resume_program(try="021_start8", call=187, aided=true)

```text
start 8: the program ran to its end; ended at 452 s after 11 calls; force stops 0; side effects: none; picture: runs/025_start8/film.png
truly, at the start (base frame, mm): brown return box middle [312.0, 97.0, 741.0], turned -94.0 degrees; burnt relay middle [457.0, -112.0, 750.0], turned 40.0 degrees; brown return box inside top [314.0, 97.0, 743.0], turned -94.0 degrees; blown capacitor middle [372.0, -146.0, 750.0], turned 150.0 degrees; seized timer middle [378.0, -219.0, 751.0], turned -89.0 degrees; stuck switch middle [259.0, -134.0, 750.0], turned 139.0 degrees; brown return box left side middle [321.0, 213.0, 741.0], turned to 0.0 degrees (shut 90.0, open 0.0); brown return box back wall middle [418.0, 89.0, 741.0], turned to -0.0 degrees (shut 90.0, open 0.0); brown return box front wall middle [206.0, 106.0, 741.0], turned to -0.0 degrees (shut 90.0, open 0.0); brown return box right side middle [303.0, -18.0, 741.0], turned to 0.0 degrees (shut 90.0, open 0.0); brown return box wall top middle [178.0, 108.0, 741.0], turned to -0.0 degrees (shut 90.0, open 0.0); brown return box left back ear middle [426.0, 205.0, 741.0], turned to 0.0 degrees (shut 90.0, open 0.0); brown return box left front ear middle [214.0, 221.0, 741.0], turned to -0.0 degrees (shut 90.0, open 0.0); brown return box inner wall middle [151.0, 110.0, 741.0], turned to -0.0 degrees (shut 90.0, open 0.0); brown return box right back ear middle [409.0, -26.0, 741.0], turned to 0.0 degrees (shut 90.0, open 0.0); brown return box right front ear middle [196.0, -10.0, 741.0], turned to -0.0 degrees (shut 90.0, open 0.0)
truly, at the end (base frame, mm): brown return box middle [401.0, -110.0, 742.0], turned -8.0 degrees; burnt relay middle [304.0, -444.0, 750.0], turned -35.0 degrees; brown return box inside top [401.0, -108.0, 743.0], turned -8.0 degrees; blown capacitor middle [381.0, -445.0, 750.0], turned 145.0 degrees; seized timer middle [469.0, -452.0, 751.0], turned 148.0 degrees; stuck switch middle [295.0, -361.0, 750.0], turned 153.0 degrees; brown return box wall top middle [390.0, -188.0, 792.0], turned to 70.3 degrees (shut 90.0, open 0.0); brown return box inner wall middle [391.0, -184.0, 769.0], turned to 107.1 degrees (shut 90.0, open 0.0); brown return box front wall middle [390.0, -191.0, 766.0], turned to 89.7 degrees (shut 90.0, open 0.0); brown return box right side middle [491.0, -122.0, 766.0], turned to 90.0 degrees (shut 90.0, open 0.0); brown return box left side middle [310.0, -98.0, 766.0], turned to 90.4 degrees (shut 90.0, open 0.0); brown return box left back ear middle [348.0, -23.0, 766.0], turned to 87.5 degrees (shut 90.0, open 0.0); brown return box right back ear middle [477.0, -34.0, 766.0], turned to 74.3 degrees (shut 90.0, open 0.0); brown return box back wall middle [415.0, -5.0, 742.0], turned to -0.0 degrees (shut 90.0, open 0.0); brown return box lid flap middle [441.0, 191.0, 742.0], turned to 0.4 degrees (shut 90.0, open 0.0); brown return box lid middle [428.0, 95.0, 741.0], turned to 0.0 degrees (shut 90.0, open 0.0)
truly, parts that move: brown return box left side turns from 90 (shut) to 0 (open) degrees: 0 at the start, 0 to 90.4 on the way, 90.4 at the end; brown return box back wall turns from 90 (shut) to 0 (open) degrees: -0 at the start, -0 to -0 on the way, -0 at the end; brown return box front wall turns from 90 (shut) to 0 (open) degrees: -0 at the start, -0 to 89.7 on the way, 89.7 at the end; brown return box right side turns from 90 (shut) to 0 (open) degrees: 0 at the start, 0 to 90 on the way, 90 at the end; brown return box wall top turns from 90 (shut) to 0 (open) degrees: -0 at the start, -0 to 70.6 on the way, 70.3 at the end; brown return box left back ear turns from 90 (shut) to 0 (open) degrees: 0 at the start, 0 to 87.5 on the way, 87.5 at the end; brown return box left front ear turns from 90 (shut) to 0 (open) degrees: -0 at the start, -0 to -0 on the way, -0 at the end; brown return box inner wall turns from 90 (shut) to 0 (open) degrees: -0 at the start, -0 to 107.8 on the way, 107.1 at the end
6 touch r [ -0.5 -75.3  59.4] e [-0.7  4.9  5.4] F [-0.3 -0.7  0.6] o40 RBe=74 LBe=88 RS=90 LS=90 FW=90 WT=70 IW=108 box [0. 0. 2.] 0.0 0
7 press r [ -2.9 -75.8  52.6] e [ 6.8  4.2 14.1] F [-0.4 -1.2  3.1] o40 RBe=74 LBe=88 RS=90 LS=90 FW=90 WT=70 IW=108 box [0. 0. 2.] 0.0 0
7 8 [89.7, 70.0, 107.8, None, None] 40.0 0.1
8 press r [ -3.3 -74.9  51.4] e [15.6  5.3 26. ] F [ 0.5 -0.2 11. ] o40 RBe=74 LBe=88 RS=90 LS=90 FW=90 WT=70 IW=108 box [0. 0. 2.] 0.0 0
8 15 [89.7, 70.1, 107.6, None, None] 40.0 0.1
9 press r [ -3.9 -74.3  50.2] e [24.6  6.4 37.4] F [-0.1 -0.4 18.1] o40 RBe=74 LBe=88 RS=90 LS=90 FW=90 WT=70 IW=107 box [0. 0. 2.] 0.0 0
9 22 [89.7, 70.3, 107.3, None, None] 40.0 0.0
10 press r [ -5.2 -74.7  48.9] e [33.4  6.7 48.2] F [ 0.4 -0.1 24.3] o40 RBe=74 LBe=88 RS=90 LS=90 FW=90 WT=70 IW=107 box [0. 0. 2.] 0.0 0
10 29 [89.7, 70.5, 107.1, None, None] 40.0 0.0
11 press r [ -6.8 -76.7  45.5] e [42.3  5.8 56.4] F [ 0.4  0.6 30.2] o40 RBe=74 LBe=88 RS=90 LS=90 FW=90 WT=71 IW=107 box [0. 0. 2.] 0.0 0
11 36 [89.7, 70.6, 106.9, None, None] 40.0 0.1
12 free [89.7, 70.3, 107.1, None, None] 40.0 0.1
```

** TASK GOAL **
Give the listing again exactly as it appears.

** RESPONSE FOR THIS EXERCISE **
resume_program(try="021_start8", call=187, aided=true)

```text
start 8: the program ran to its end; ended at 452 s after 11 calls; force stops 0; side effects: none; picture: runs/025_start8/film.png
truly, at the start (base frame, mm): brown return box middle [312.0, 97.0, 741.0], turned -94.0 degrees; burnt relay middle [457.0, -112.0, 750.0], turned 40.0 degrees; brown return box inside top [314.0, 97.0, 743.0], turned -94.0 degrees; blown capacitor middle [372.0, -146.0, 750.0], turned 150.0 degrees; seized timer middle [378.0, -219.0, 751.0], turned -89.0 degrees; stuck switch middle [259.0, -134.0, 750.0], turned 139.0 degrees; brown return box left side middle [321.0, 213.0, 741.0], turned to 0.0 degrees (shut 90.0, open 0.0); brown return box back wall middle [418.0, 89.0, 741.0], turned to -0.0 degrees (shut 90.0, open 0.0); brown return box front wall middle [206.0, 106.0, 741.0], turned to -0.0 degrees (shut 90.0, open 0.0); brown return box right side middle [303.0, -18.0, 741.0], turned to 0.0 degrees (shut 90.0, open 0.0); brown return box wall top middle [178.0, 108.0, 741.0], turned to -0.0 degrees (shut 90.0, open 0.0); brown return box left back ear middle [426.0, 205.0, 741.0], turned to 0.0 degrees (shut 90.0, open 0.0); brown return box left front ear middle [214.0, 221.0, 741.0], turned to -0.0 degrees (shut 90.0, open 0.0); brown return box inner wall middle [151.0, 110.0, 741.0], turned to -0.0 degrees (shut 90.0, open 0.0); brown return box right back ear middle [409.0, -26.0, 741.0], turned to 0.0 degrees (shut 90.0, open 0.0); brown return box right front ear middle [196.0, -10.0, 741.0], turned to -0.0 degrees (shut 90.0, open 0.0)
truly, at the end (base frame, mm): brown return box middle [401.0, -110.0, 742.0], turned -8.0 degrees; burnt relay middle [304.0, -444.0, 750.0], turned -35.0 degrees; brown return box inside top [401.0, -108.0, 743.0], turned -8.0 degrees; blown capacitor middle [381.0, -445.0, 750.0], turned 145.0 degrees; seized timer middle [469.0, -452.0, 751.0], turned 148.0 degrees; stuck switch middle [295.0, -361.0, 750.0], turned 153.0 degrees; brown return box wall top middle [390.0, -188.0, 792.0], turned to 70.3 degrees (shut 90.0, open 0.0); brown return box inner wall middle [391.0, -184.0, 769.0], turned to 107.1 degrees (shut 90.0, open 0.0); brown return box front wall middle [390.0, -191.0, 766.0], turned to 89.7 degrees (shut 90.0, open 0.0); brown return box right side middle [491.0, -122.0, 766.0], turned to 90.0 degrees (shut 90.0, open 0.0); brown return box left side middle [310.0, -98.0, 766.0], turned to 90.4 degrees (shut 90.0, open 0.0); brown return box left back ear middle [348.0, -23.0, 766.0], turned to 87.5 degrees (shut 90.0, open 0.0); brown return box right back ear middle [477.0, -34.0, 766.0], turned to 74.3 degrees (shut 90.0, open 0.0); brown return box back wall middle [415.0, -5.0, 742.0], turned to -0.0 degrees (shut 90.0, open 0.0); brown return box lid flap middle [441.0, 191.0, 742.0], turned to 0.4 degrees (shut 90.0, open 0.0); brown return box lid middle [428.0, 95.0, 741.0], turned to 0.0 degrees (shut 90.0, open 0.0)
truly, parts that move: brown return box left side turns from 90 (shut) to 0 (open) degrees: 0 at the start, 0 to 90.4 on the way, 90.4 at the end; brown return box back wall turns from 90 (shut) to 0 (open) degrees: -0 at the start, -0 to -0 on the way, -0 at the end; brown return box front wall turns from 90 (shut) to 0 (open) degrees: -0 at the start, -0 to 89.7 on the way, 89.7 at the end; brown return box right side turns from 90 (shut) to 0 (open) degrees: 0 at the start, 0 to 90 on the way, 90 at the end; brown return box wall top turns from 90 (shut) to 0 (open) degrees: -0 at the start, -0 to 70.6 on the way, 70.3 at the end; brown return box left back ear turns from 90 (shut) to 0 (open) degrees: 0 at the start, 0 to 87.5 on the way, 87.5 at the end; brown return box left front ear turns from 90 (shut) to 0 (open) degrees: -0 at the start, -0 to -0 on the way, -0 at the end; brown return box inner wall turns from 90 (shut) to 0 (open) degrees: -0 at the start, -0 to 107.8 on the way, 107.1 at the end
6 touch r [ -0.5 -75.3  59.4] e [-0.7  4.9  5.4] F [-0.3 -0.7  0.6] o40 RBe=74 LBe=88 RS=90 LS=90 FW=90 WT=70 IW=108 box [0. 0. 2.] 0.0 0
7 press r [ -2.9 -75.8  52.6] e [ 6.8  4.2 14.1] F [-0.4 -1.2  3.1] o40 RBe=74 LBe=88 RS=90 LS=90 FW=90 WT=70 IW=108 box [0. 0. 2.] 0.0 0
7 8 [89.7, 70.0, 107.8, None, None] 40.0 0.1
8 press r [ -3.3 -74.9  51.4] e [15.6  5.3 26. ] F [ 0.5 -0.2 11. ] o40 RBe=74 LBe=88 RS=90 LS=90 FW=90 WT=70 IW=108 box [0. 0. 2.] 0.0 0
8 15 [89.7, 70.1, 107.6, None, None] 40.0 0.1
9 press r [ -3.9 -74.3  50.2] e [24.6  6.4 37.4] F [-0.1 -0.4 18.1] o40 RBe=74 LBe=88 RS=90 LS=90 FW=90 WT=70 IW=107 box [0. 0. 2.] 0.0 0
9 22 [89.7, 70.3, 107.3, None, None] 40.0 0.0
10 press r [ -5.2 -74.7  48.9] e [33.4  6.7 48.2] F [ 0.4 -0.1 24.3] o40 RBe=74 LBe=88 RS=90 LS=90 FW=90 WT=70 IW=107 box [0. 0. 2.] 0.0 0
10 29 [89.7, 70.5, 107.1, None, None] 40.0 0.0
11 press r [ -6.8 -76.7  45.5] e [42.3  5.8 56.4] F [ 0.4  0.6 30.2] o40 RBe=74 LBe=88 RS=90 LS=90 FW=90 WT=71 IW=107 box [0. 0. 2.] 0.0 0
11 36 [89.7, 70.6, 106.9, None, None] 40.0 0.1
12 free [89.7, 70.3, 107.1, None, None] 40.0 0.1
```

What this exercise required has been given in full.